Shareholders approved this proposal in early October 2003. A couple of weeks later, a more radical plan to separate palmOne and PalmSource into two distinct companies received shareholder endorsement.

Emblems
So in the fall of 2003 PalmSource stock started trading on the NASDAQ under the symbol PSRC. At the same time, PALM and HAND (Handspring) stopped trading, as palmOne changed its symbol to PLMO.

Today, it’s the PLMO symbol that gets tossed in the trash bin, while the reincarnated Palm moved once again to the PALM symbol.

Accompanying the name change is the release of a new company logo (see top image), which is slated to start appearing on Palm products this fall. The company asserts this modification—with an updated typeface to suggest a trend toward digital content and a more energetic color for the background, orange—will build upon the brand recognition of the former blue Palm circular medallion.

"It balances the past with the future, and signals to customers that they can expect to see a lot more of the name 'Palm' going forward in exciting mobile-computing products," exclaims Palm VP of marketing Page Murray.

Outlook
PalmOne reported positive financial results for its last fiscal quarter a couple of weeks ago. The company earned a net income of $17.7 million or 35 cents per share. Up from $13.3 million in net income a year earlier and 4 cents per share better than what analysts predicated.

Revenue grew by 26 percent over the same period to $335.8 million compared to $332 million predicted by the financial industry. That's palmOne's eighth consecutive quarter of year-over-year growth.

The company attributed much of its recent success to its Treo line of smartphones.

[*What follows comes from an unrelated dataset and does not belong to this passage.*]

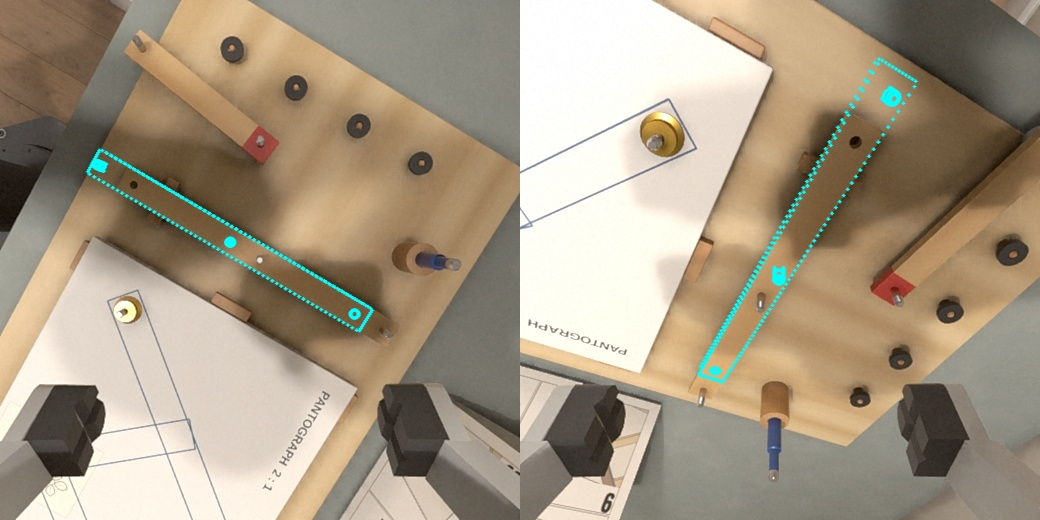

CEO Colligan said there was a 250 percent increase in Treo sales from the same quarter a year earlier and 57 percent growth from the previous quarter.

Hierarchy
Canalys reported in April that palmOne came in a distant second behind Nokia in the world's smart device (PDA & smartphones combined) market for first quarter 2005. The mobile phone giant accounted for 50 percent of all smart device shipments, while palmOne tallied 9.4 percent market share.

As you would expect, palmOne's success rested almost solely on the shoulders of its Treo series of smartphones (up 17 percent) and not its PDAs (down 27 percent). Treos were especially popular in the U.S., with 80 percent of shipments occurring in America.

To the chagrin of PalmSource, the Palm platform as a whole ranked third—behind Symbian (Nokia's OS of choice) with 82 percent of the market and Microsoft’s Windows Mobile with 18.3 percent market share—dropping from 22 percentfirst quarter last year earlier to just 10.5 percent this year.